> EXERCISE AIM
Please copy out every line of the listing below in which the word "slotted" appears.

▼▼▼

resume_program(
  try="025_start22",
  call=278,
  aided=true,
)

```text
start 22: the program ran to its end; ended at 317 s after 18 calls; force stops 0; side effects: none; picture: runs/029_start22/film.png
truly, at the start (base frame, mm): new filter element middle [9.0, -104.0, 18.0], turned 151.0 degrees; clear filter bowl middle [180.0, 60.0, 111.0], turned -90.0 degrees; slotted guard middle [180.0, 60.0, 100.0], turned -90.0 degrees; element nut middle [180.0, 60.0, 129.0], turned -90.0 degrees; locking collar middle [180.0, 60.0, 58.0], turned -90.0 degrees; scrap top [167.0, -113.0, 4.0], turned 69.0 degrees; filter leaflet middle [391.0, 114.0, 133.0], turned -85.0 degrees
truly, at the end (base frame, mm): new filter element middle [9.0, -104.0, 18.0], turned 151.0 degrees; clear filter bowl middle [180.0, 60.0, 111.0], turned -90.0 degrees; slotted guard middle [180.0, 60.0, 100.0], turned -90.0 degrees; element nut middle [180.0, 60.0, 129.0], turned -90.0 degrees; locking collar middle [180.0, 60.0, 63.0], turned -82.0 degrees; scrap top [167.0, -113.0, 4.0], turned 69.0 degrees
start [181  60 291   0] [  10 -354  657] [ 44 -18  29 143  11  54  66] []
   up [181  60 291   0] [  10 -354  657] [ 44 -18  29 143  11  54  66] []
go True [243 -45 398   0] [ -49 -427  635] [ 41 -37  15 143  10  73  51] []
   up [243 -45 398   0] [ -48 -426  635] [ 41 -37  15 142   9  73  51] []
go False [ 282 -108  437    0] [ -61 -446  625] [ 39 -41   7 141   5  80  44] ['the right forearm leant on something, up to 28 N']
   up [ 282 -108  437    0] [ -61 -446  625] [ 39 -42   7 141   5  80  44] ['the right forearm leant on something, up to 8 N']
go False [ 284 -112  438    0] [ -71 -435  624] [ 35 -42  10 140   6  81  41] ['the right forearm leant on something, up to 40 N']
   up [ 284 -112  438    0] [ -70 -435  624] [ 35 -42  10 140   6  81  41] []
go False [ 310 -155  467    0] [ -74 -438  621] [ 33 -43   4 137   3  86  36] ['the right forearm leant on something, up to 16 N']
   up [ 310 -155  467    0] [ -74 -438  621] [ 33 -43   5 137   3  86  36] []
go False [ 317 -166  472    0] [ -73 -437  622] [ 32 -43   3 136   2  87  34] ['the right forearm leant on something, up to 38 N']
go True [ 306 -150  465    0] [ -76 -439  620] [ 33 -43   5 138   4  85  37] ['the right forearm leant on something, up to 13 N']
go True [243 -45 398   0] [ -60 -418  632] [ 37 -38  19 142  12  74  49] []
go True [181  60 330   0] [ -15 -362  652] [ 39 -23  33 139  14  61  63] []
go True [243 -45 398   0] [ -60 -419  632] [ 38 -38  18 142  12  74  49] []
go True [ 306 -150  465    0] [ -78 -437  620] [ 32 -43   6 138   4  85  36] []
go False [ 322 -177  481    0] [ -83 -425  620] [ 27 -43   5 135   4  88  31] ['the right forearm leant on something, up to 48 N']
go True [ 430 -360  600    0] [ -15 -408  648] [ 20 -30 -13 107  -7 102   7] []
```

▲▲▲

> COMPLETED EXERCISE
truly, at the start (base frame, mm): new filter element middle [9.0, -104.0, 18.0], turned 151.0 degrees; clear filter bowl middle [180.0, 60.0, 111.0], turned -90.0 degrees; slotted guard middle [180.0, 60.0, 100.0], turned -90.0 degrees; element nut middle [180.0, 60.0, 129.0], turned -90.0 degrees; locking collar middle [180.0, 60.0, 58.0], turned -90.0 degrees; scrap top [167.0, -113.0, 4.0], turned 69.0 degrees; filter leaflet middle [391.0, 114.0, 133.0], turned -85.0 degrees
truly, at the end (base frame, mm): new filter element middle [9.0, -104.0, 18.0], turned 151.0 degrees; clear filter bowl middle [180.0, 60.0, 111.0], turned -90.0 degrees; slotted guard middle [180.0, 60.0, 100.0], turned -90.0 degrees; element nut middle [180.0, 60.0, 129.0], turned -90.0 degrees; locking collar middle [180.0, 60.0, 63.0], turned -82.0 degrees; scrap top [167.0, -113.0, 4.0], turned 69.0 degrees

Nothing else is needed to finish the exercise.